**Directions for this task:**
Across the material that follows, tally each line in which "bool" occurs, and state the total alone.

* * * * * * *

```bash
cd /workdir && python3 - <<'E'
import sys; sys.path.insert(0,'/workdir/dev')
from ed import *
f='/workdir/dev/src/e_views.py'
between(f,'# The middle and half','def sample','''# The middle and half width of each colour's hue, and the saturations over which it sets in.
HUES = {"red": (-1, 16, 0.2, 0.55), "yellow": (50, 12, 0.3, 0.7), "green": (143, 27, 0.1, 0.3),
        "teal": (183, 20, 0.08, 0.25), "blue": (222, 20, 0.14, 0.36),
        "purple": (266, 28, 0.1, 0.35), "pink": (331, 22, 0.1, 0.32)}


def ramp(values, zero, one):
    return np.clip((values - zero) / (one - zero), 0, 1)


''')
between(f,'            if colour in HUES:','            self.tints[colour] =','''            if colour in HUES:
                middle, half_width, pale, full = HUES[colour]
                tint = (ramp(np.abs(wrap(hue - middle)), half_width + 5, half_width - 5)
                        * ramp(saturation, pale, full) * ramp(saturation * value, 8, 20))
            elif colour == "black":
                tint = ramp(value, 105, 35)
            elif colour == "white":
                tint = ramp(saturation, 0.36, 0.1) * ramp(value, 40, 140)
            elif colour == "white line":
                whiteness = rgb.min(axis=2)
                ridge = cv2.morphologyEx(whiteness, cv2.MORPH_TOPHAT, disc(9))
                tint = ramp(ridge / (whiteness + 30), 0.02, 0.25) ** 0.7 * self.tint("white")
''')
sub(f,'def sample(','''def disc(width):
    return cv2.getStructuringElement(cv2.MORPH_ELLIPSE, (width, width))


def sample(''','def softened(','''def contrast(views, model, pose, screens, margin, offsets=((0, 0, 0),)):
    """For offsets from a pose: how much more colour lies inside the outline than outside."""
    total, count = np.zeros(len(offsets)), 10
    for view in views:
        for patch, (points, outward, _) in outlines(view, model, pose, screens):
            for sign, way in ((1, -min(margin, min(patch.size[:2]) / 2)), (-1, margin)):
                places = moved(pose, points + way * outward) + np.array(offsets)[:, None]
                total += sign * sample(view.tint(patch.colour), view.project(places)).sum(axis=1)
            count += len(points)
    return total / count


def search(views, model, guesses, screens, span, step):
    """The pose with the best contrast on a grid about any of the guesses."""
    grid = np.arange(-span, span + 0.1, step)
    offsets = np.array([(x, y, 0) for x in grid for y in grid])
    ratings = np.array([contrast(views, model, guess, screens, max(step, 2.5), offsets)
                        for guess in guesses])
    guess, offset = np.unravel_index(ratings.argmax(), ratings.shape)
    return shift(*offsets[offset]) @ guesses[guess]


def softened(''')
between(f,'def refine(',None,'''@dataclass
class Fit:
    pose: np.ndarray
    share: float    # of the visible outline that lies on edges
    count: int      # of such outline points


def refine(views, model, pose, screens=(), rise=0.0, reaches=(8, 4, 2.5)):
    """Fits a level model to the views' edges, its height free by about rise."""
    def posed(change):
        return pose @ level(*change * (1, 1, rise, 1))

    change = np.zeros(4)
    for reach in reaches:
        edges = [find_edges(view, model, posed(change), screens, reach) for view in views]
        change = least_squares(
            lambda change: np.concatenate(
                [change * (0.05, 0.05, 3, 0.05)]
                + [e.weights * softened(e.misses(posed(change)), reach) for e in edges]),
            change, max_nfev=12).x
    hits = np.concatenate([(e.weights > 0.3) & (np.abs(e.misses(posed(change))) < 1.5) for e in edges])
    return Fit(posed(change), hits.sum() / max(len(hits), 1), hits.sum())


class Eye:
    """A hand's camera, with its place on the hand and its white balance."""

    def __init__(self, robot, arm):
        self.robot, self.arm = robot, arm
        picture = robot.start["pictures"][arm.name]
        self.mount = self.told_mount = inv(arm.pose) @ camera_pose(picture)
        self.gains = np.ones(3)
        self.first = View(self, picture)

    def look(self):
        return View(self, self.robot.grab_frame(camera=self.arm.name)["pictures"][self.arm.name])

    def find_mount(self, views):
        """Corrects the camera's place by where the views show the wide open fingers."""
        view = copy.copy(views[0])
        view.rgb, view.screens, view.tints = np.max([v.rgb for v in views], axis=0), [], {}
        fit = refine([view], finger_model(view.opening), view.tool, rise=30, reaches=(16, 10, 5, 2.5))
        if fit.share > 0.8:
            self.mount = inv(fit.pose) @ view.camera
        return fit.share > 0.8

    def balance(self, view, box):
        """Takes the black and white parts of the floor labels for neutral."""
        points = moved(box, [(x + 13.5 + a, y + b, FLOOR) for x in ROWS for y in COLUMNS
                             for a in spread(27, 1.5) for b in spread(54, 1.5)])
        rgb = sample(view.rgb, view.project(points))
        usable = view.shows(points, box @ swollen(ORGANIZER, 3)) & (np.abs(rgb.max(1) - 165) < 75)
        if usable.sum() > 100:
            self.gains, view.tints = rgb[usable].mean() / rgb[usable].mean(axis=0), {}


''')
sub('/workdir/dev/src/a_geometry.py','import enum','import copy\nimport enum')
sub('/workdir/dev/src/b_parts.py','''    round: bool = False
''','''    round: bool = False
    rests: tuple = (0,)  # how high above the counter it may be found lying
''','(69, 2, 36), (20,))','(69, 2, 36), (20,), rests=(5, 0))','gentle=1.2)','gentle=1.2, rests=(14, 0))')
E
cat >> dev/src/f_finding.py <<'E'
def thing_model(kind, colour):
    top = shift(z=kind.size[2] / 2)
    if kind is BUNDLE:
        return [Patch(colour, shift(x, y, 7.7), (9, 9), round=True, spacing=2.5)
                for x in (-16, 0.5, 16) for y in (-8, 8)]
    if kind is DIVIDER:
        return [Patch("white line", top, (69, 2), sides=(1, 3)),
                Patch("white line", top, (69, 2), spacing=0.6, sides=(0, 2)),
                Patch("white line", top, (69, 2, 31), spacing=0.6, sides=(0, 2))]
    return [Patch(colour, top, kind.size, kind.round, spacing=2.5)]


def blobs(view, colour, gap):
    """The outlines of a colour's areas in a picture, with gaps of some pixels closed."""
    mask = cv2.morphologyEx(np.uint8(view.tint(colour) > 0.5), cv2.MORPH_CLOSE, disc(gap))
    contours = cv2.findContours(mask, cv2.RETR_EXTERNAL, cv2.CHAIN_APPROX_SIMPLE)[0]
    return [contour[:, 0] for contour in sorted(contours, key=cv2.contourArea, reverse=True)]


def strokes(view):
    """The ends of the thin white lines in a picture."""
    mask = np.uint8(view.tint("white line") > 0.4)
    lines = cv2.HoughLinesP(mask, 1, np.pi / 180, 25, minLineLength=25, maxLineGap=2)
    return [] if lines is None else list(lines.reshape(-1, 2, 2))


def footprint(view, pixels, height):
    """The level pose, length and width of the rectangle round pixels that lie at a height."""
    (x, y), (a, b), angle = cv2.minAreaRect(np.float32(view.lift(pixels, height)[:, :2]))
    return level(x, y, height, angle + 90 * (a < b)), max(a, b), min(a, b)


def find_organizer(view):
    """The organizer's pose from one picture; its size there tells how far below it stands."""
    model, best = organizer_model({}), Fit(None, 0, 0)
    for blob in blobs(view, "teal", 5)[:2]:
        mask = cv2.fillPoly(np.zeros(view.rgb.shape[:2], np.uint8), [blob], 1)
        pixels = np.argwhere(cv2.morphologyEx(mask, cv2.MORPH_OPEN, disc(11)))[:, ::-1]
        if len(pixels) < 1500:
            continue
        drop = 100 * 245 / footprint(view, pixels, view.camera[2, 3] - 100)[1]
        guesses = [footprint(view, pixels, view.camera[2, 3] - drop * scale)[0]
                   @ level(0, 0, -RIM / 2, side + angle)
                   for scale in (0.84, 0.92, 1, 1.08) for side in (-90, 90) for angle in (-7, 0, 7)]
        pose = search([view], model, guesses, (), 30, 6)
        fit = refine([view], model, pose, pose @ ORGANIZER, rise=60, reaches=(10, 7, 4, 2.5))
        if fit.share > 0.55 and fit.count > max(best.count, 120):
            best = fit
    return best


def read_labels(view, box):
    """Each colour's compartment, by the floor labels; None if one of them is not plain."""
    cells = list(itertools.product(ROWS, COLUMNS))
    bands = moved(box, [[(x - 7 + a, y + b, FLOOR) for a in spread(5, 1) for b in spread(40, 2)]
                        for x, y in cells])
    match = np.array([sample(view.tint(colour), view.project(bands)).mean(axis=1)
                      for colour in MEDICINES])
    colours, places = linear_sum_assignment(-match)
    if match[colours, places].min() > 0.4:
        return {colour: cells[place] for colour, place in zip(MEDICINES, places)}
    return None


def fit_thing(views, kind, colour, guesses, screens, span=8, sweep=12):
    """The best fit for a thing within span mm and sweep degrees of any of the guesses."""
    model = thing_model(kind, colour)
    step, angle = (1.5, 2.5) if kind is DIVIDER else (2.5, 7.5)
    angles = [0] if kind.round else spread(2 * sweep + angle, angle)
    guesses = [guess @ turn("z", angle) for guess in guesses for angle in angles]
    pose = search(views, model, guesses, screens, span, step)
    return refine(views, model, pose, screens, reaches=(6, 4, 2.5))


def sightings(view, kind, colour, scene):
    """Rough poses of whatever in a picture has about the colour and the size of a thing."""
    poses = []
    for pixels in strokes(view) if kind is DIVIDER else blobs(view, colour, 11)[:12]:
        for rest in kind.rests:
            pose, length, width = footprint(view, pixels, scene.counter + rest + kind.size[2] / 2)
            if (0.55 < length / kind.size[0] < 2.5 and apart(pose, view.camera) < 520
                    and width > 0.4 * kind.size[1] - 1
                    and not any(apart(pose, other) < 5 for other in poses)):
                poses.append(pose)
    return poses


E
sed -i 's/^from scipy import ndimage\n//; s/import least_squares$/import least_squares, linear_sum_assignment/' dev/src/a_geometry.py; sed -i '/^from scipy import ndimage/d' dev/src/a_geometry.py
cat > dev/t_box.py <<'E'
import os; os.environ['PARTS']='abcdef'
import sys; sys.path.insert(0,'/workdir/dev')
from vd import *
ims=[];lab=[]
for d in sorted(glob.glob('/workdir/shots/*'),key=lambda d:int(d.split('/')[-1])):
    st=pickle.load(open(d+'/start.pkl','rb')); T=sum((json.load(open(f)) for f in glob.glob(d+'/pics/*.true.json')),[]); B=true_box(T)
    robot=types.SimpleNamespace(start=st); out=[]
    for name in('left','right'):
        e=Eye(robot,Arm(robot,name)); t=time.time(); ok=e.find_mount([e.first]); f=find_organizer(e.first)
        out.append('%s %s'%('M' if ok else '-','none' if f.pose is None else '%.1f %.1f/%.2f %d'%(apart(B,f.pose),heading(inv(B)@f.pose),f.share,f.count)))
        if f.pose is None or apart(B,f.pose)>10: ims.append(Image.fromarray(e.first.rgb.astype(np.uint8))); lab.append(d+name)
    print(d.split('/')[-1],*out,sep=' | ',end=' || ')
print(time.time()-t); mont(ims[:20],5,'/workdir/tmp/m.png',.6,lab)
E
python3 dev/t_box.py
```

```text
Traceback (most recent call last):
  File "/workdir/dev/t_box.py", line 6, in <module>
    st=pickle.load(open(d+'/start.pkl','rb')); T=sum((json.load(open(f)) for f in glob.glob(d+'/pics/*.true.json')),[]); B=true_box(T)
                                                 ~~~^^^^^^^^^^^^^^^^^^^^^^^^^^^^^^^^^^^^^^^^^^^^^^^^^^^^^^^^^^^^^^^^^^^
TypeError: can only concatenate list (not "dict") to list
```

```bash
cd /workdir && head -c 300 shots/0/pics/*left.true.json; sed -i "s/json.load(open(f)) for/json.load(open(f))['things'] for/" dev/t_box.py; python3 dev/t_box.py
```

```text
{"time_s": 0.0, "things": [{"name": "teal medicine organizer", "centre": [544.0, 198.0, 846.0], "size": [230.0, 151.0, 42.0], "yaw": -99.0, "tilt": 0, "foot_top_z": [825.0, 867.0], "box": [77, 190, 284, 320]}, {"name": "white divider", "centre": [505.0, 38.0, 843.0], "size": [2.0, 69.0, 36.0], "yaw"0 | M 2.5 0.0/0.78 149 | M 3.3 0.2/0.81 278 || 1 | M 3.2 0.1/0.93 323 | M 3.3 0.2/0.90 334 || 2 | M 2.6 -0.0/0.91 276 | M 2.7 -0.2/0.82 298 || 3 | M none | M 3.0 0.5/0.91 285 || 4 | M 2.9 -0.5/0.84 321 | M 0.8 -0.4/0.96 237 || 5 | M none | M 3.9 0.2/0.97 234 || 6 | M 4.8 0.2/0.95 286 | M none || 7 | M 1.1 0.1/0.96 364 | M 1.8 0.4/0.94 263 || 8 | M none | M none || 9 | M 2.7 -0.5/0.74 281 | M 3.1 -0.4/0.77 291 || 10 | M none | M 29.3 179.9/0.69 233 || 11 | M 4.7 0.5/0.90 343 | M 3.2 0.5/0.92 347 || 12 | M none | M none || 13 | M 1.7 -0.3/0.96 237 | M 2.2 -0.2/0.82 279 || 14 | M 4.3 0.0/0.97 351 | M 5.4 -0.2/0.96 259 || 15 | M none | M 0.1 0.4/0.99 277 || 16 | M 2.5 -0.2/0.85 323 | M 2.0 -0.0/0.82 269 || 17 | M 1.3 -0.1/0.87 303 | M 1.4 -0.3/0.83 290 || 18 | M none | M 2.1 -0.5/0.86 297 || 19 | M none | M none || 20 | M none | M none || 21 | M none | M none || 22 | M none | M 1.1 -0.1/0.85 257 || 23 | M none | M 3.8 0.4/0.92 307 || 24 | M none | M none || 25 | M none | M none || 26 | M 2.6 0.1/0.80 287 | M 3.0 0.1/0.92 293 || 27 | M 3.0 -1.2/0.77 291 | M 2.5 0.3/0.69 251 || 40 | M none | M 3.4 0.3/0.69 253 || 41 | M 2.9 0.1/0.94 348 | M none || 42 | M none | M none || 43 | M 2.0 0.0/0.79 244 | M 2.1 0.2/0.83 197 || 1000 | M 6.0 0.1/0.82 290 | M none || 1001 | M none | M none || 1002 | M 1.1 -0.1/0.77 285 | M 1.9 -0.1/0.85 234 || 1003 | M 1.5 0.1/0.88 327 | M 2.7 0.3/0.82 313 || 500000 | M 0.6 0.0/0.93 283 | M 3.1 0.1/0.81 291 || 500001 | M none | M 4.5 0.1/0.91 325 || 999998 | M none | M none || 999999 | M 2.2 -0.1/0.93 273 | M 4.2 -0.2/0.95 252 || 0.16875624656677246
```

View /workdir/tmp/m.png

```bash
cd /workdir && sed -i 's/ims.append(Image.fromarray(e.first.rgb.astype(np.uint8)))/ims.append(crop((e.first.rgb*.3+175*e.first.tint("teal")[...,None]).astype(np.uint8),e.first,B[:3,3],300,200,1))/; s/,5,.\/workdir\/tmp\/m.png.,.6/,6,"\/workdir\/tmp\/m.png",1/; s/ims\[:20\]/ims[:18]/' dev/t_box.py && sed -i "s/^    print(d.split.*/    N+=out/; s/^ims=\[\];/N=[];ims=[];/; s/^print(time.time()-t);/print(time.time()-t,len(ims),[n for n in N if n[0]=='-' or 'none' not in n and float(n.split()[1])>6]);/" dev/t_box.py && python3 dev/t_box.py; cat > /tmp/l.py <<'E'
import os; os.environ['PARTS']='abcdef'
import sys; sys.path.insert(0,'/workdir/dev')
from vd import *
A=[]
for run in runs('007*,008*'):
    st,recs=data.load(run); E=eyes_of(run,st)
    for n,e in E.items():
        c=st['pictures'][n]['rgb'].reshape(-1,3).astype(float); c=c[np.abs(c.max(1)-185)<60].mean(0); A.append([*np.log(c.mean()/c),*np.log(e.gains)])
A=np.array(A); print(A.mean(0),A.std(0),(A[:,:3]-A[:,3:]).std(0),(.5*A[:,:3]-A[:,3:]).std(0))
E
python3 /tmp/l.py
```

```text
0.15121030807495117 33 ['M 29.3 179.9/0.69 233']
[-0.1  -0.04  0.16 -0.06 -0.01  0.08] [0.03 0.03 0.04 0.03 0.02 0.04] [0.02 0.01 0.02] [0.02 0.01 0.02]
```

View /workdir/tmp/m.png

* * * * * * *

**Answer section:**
2